誰だってこの状況を楽しんでいる奴なんか一人もいない。俺は自分の姿を見つめる。散々傷ついて、堪えるような寒さを身にまとわせて、俺だって本当は小暮のように、声を上げて喚きたい。でもそうしなかったのは、単純にカッコつけたかったからだ。それに幽霊だって怖いし、身の危険にさらされても誰か別の奴にやらせたいとすら思ったりもした。けれどその度に勝ったのは、全員で無事にこの状況から抜け出したいという気持ちだった。俺が今も頑張れるのは、この二つの感情があるからだろう。

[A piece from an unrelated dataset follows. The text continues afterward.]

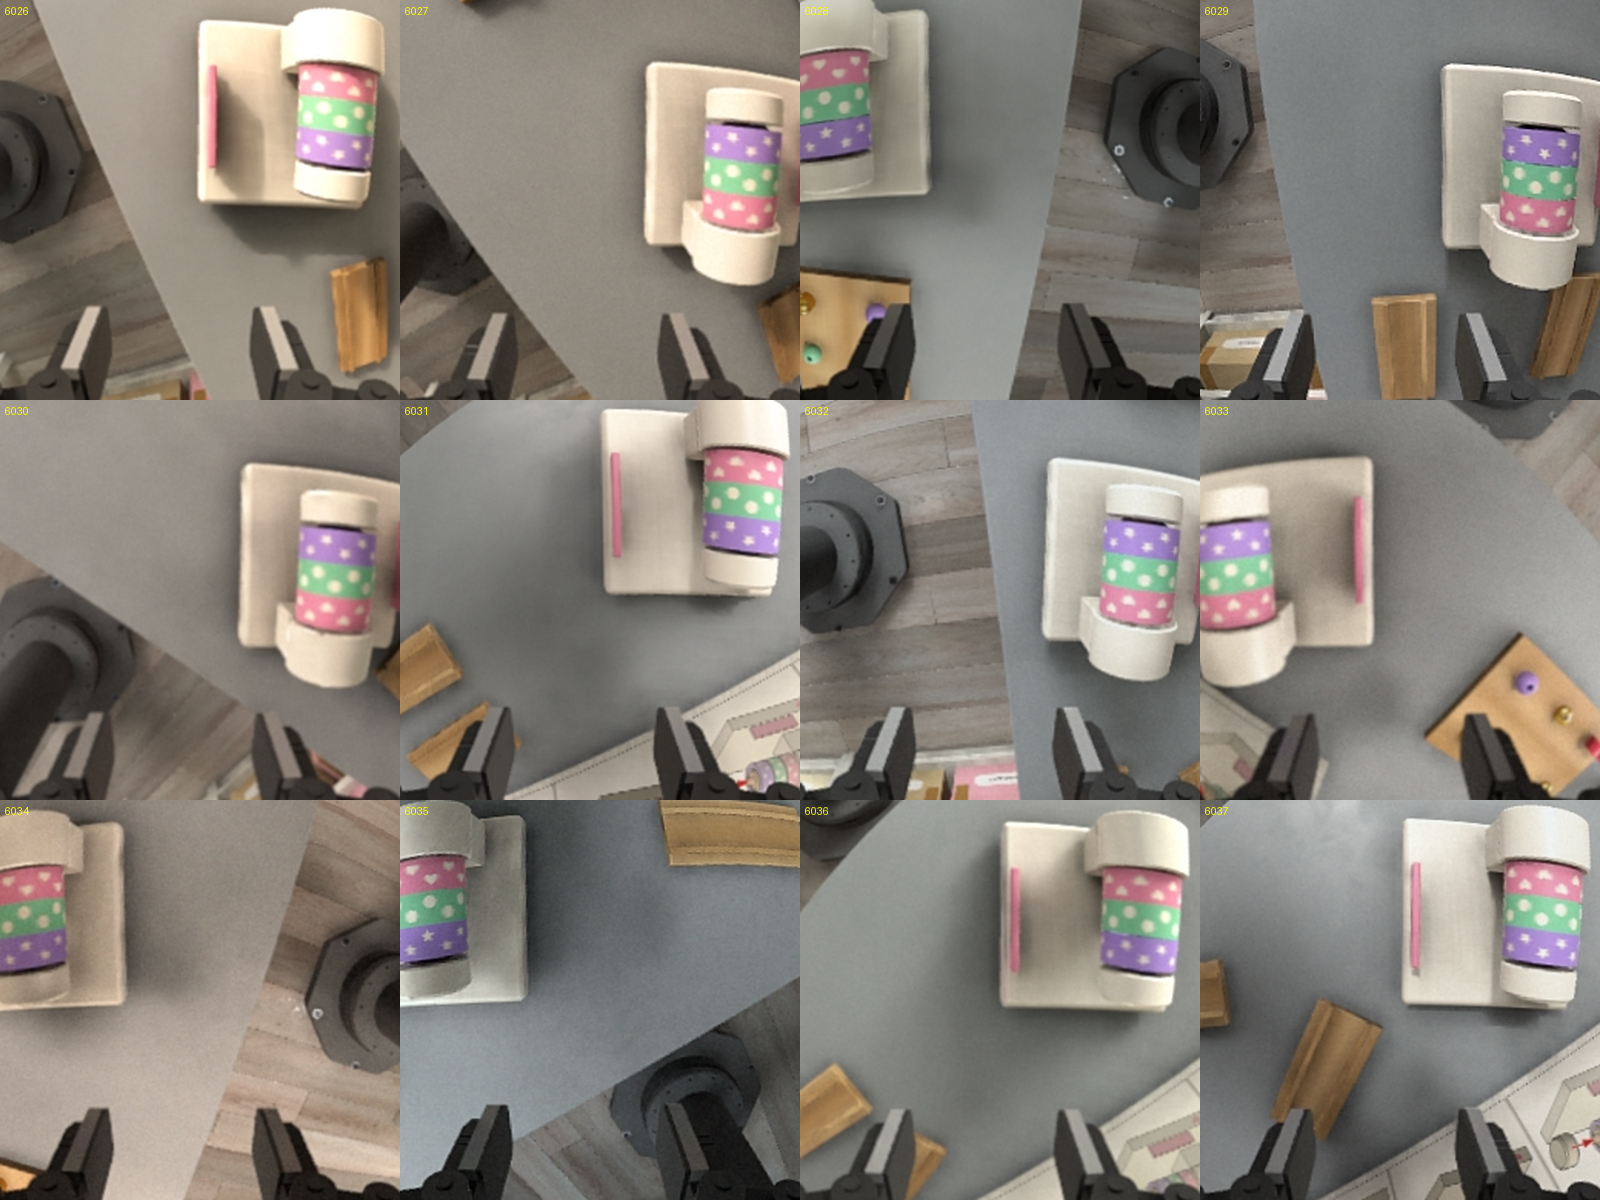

もしこいつらの葬式に出るとしたら、お互い十秒前に飯を食べた事すら忘れるほど老いてからがいい。でなきゃ毎日学校まで死体を負ぶって、授業を受けさせたり下らない話に付き合わせてやる。何ならカラオケやボーリングにも付き合わせてやるからな。恋人だって候補を見つけて応援してやる。そんなアホなこと考えて、俺も幾分か気が晴れた。絶対に誰も死なせないと、改めて心に誓う。